Superconducting aircraft motors
Power density and power-toweight ratio have always been very near the top of the list of essential attributes for aircraft propulsion systems, particularly in those elements that work at the sharp end of converting stored chemical energy into thrust (writes Peter Donaldson).
Rockets aside, the gas turbine engine has yet to be beaten in this respect. In the electrified commercial airliners of the future therefore, the electric motors that are expected to spin their fans and propellers will have to step up to the gas turbine’s level if the aircraft are to match the speed, range and payload capabilities achieved today while bettering their efficiency and carbon dioxide footprint.

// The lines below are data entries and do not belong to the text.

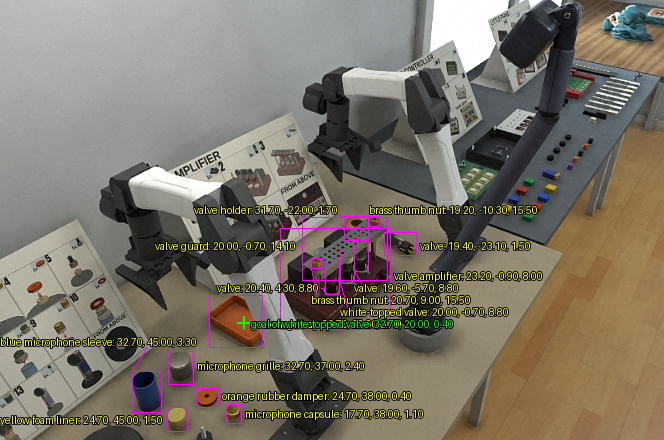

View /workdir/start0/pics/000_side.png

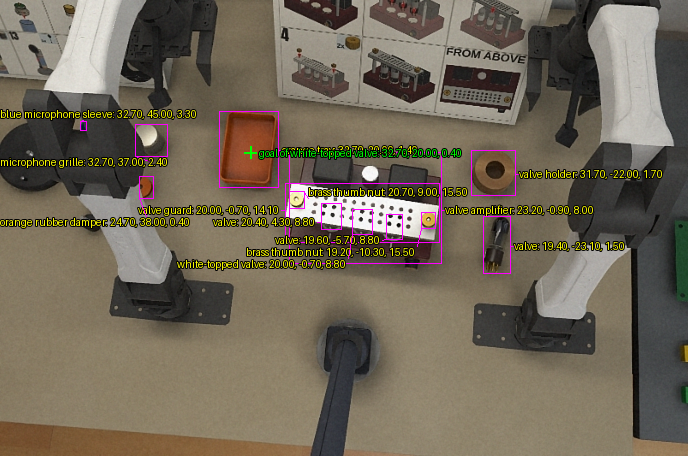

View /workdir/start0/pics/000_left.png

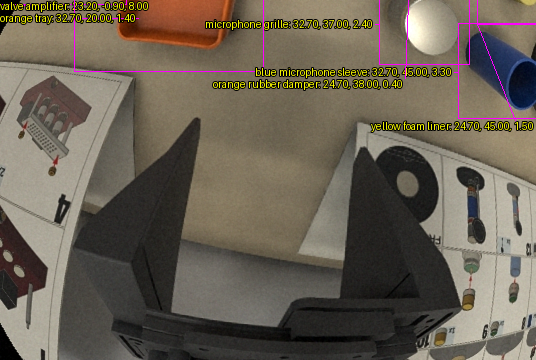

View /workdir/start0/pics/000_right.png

The Advanced Superconducting Motor Experimental Demonstrator (ASuMED) project is on the cusp of testing what it describes as the first fully superconducting motor prototype designed to achieve the power densities and efficiencies needed for hybrid-electric distributed propulsion (HEDP) in large civil aircraft of the future. The demonstrator is to be rated at 1 MW at 6000 rpm with a power-toweight ratio of 20 kW/kg, 99.9% motor efficiency and better than 99% system efficiency, with a view to scaling it up to 10 MW or more.
Funded by the European Commission, an industrial and academic consortium of 10 members is developing an innovative motor topology and key subsystems including a stator and rotor, a magnetisation system and a light, highly efficient cryostat to surround the motor.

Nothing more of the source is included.